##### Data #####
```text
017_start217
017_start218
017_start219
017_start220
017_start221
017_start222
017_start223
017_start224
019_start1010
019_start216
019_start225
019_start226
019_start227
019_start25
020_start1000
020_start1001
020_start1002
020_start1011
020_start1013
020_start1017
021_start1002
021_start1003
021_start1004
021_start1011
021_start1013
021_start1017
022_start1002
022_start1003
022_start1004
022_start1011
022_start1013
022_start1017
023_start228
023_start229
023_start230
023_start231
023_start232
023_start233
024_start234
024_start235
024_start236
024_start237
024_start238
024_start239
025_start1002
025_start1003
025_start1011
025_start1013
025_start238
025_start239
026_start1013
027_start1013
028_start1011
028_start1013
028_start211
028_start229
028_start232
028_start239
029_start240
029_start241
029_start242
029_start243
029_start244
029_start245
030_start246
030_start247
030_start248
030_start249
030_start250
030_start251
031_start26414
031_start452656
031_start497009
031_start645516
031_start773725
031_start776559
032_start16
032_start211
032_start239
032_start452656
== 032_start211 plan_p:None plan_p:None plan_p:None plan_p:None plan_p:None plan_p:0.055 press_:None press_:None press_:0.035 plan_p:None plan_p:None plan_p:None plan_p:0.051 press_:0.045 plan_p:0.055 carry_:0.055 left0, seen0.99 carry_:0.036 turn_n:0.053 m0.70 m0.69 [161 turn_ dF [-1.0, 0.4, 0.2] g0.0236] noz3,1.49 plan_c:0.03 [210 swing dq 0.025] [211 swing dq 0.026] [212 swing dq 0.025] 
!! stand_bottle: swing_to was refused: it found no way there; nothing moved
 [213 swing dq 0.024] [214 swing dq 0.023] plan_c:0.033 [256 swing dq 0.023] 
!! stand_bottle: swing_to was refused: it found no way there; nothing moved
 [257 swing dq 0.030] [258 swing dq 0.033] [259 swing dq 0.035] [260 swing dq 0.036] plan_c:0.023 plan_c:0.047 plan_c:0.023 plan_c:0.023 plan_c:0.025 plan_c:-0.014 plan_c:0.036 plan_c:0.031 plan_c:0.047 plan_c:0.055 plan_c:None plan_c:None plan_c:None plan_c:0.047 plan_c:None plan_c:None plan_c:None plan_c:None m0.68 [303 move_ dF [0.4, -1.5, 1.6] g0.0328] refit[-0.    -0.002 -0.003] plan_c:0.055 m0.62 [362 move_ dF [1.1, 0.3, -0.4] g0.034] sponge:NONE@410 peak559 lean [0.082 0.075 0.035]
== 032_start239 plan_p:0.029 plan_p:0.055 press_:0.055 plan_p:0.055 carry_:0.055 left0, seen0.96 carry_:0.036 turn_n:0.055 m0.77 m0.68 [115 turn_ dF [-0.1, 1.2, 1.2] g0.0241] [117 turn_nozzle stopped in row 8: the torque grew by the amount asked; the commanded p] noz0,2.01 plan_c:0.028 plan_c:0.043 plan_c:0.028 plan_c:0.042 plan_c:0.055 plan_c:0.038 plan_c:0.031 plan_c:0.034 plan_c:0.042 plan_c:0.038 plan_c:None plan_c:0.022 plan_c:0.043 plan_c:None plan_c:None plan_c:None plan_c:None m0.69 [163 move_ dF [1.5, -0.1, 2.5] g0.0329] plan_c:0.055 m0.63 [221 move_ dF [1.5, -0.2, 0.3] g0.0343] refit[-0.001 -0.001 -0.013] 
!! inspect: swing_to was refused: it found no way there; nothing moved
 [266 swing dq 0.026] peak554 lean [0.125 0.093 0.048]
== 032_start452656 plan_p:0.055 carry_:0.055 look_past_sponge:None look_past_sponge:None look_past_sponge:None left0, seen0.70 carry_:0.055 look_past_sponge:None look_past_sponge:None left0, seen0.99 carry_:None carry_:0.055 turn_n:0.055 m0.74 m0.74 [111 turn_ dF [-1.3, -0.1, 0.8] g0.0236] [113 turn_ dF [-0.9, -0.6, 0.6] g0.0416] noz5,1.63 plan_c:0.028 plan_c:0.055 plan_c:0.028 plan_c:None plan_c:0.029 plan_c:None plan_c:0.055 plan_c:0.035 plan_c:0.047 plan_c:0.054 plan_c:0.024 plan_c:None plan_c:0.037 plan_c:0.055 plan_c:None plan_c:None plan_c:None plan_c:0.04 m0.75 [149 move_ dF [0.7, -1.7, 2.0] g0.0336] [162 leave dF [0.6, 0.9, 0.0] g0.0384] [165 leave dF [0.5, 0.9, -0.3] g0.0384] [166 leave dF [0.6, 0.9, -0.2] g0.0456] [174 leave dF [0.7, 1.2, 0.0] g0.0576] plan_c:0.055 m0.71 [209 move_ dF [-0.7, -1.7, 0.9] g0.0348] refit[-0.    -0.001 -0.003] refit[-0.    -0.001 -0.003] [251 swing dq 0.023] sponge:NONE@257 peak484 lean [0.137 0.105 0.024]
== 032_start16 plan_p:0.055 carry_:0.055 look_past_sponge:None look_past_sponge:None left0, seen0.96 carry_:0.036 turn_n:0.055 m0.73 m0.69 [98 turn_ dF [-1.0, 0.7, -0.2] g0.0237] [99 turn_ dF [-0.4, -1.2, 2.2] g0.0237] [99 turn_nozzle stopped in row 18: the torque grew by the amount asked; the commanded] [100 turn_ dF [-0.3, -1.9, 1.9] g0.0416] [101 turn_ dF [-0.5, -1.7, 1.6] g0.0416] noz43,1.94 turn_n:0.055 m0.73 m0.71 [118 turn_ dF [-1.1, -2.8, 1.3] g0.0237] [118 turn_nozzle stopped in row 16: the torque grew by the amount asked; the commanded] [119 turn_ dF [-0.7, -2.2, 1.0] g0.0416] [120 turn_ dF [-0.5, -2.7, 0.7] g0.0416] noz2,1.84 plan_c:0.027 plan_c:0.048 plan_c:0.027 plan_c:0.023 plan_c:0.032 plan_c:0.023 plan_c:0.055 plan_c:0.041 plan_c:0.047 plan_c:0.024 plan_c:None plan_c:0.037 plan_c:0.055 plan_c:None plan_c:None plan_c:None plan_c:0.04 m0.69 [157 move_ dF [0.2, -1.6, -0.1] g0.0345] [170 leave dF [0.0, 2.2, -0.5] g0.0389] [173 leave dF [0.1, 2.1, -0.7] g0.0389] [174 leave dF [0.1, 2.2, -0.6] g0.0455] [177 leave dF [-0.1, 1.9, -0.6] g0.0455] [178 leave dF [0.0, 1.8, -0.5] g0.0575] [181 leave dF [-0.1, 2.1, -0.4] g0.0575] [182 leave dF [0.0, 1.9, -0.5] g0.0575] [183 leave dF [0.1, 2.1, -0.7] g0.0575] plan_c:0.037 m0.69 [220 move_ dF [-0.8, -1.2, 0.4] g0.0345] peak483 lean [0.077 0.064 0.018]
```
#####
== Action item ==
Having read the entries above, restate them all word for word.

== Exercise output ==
```text
017_start217
017_start218
017_start219
017_start220
017_start221
017_start222
017_start223
017_start224
019_start1010
019_start216
019_start225
019_start226
019_start227
019_start25
020_start1000
020_start1001
020_start1002
020_start1011
020_start1013
020_start1017
021_start1002
021_start1003
021_start1004
021_start1011
021_start1013
021_start1017
022_start1002
022_start1003
022_start1004
022_start1011
022_start1013
022_start1017
023_start228
023_start229
023_start230
023_start231
023_start232
023_start233
024_start234
024_start235
024_start236
024_start237
024_start238
024_start239
025_start1002
025_start1003
025_start1011
025_start1013
025_start238
025_start239
026_start1013
027_start1013
028_start1011
028_start1013
028_start211
028_start229
028_start232
028_start239
029_start240
029_start241
029_start242
029_start243
029_start244
029_start245
030_start246
030_start247
030_start248
030_start249
030_start250
030_start251
031_start26414
031_start452656
031_start497009
031_start645516
031_start773725
031_start776559
032_start16
032_start211
032_start239
032_start452656
== 032_start211 plan_p:None plan_p:None plan_p:None plan_p:None plan_p:None plan_p:0.055 press_:None press_:None press_:0.035 plan_p:None plan_p:None plan_p:None plan_p:0.051 press_:0.045 plan_p:0.055 carry_:0.055 left0, seen0.99 carry_:0.036 turn_n:0.053 m0.70 m0.69 [161 turn_ dF [-1.0, 0.4, 0.2] g0.0236] noz3,1.49 plan_c:0.03 [210 swing dq 0.025] [211 swing dq 0.026] [212 swing dq 0.025] 
!! stand_bottle: swing_to was refused: it found no way there; nothing moved
 [213 swing dq 0.024] [214 swing dq 0.023] plan_c:0.033 [256 swing dq 0.023] 
!! stand_bottle: swing_to was refused: it found no way there; nothing moved
 [257 swing dq 0.030] [258 swing dq 0.033] [259 swing dq 0.035] [260 swing dq 0.036] plan_c:0.023 plan_c:0.047 plan_c:0.023 plan_c:0.023 plan_c:0.025 plan_c:-0.014 plan_c:0.036 plan_c:0.031 plan_c:0.047 plan_c:0.055 plan_c:None plan_c:None plan_c:None plan_c:0.047 plan_c:None plan_c:None plan_c:None plan_c:None m0.68 [303 move_ dF [0.4, -1.5, 1.6] g0.0328] refit[-0.    -0.002 -0.003] plan_c:0.055 m0.62 [362 move_ dF [1.1, 0.3, -0.4] g0.034] sponge:NONE@410 peak559 lean [0.082 0.075 0.035]
== 032_start239 plan_p:0.029 plan_p:0.055 press_:0.055 plan_p:0.055 carry_:0.055 left0, seen0.96 carry_:0.036 turn_n:0.055 m0.77 m0.68 [115 turn_ dF [-0.1, 1.2, 1.2] g0.0241] [117 turn_nozzle stopped in row 8: the torque grew by the amount asked; the commanded p] noz0,2.01 plan_c:0.028 plan_c:0.043 plan_c:0.028 plan_c:0.042 plan_c:0.055 plan_c:0.038 plan_c:0.031 plan_c:0.034 plan_c:0.042 plan_c:0.038 plan_c:None plan_c:0.022 plan_c:0.043 plan_c:None plan_c:None plan_c:None plan_c:None m0.69 [163 move_ dF [1.5, -0.1, 2.5] g0.0329] plan_c:0.055 m0.63 [221 move_ dF [1.5, -0.2, 0.3] g0.0343] refit[-0.001 -0.001 -0.013] 
!! inspect: swing_to was refused: it found no way there; nothing moved
 [266 swing dq 0.026] peak554 lean [0.125 0.093 0.048]
== 032_start452656 plan_p:0.055 carry_:0.055 look_past_sponge:None look_past_sponge:None look_past_sponge:None left0, seen0.70 carry_:0.055 look_past_sponge:None look_past_sponge:None left0, seen0.99 carry_:None carry_:0.055 turn_n:0.055 m0.74 m0.74 [111 turn_ dF [-1.3, -0.1, 0.8] g0.0236] [113 turn_ dF [-0.9, -0.6, 0.6] g0.0416] noz5,1.63 plan_c:0.028 plan_c:0.055 plan_c:0.028 plan_c:None plan_c:0.029 plan_c:None plan_c:0.055 plan_c:0.035 plan_c:0.047 plan_c:0.054 plan_c:0.024 plan_c:None plan_c:0.037 plan_c:0.055 plan_c:None plan_c:None plan_c:None plan_c:0.04 m0.75 [149 move_ dF [0.7, -1.7, 2.0] g0.0336] [162 leave dF [0.6, 0.9, 0.0] g0.0384] [165 leave dF [0.5, 0.9, -0.3] g0.0384] [166 leave dF [0.6, 0.9, -0.2] g0.0456] [174 leave dF [0.7, 1.2, 0.0] g0.0576] plan_c:0.055 m0.71 [209 move_ dF [-0.7, -1.7, 0.9] g0.0348] refit[-0.    -0.001 -0.003] refit[-0.    -0.001 -0.003] [251 swing dq 0.023] sponge:NONE@257 peak484 lean [0.137 0.105 0.024]
== 032_start16 plan_p:0.055 carry_:0.055 look_past_sponge:None look_past_sponge:None left0, seen0.96 carry_:0.036 turn_n:0.055 m0.73 m0.69 [98 turn_ dF [-1.0, 0.7, -0.2] g0.0237] [99 turn_ dF [-0.4, -1.2, 2.2] g0.0237] [99 turn_nozzle stopped in row 18: the torque grew by the amount asked; the commanded] [100 turn_ dF [-0.3, -1.9, 1.9] g0.0416] [101 turn_ dF [-0.5, -1.7, 1.6] g0.0416] noz43,1.94 turn_n:0.055 m0.73 m0.71 [118 turn_ dF [-1.1, -2.8, 1.3] g0.0237] [118 turn_nozzle stopped in row 16: the torque grew by the amount asked; the commanded] [119 turn_ dF [-0.7, -2.2, 1.0] g0.0416] [120 turn_ dF [-0.5, -2.7, 0.7] g0.0416] noz2,1.84 plan_c:0.027 plan_c:0.048 plan_c:0.027 plan_c:0.023 plan_c:0.032 plan_c:0.023 plan_c:0.055 plan_c:0.041 plan_c:0.047 plan_c:0.024 plan_c:None plan_c:0.037 plan_c:0.055 plan_c:None plan_c:None plan_c:None plan_c:0.04 m0.69 [157 move_ dF [0.2, -1.6, -0.1] g0.0345] [170 leave dF [0.0, 2.2, -0.5] g0.0389] [173 leave dF [0.1, 2.1, -0.7] g0.0389] [174 leave dF [0.1, 2.2, -0.6] g0.0455] [177 leave dF [-0.1, 1.9, -0.6] g0.0455] [178 leave dF [0.0, 1.8, -0.5] g0.0575] [181 leave dF [-0.1, 2.1, -0.4] g0.0575] [182 leave dF [0.0, 1.9, -0.5] g0.0575] [183 leave dF [0.1, 2.1, -0.7] g0.0575] plan_c:0.037 m0.69 [220 move_ dF [-0.8, -1.2, 0.4] g0.0345] peak483 lean [0.077 0.064 0.018]
```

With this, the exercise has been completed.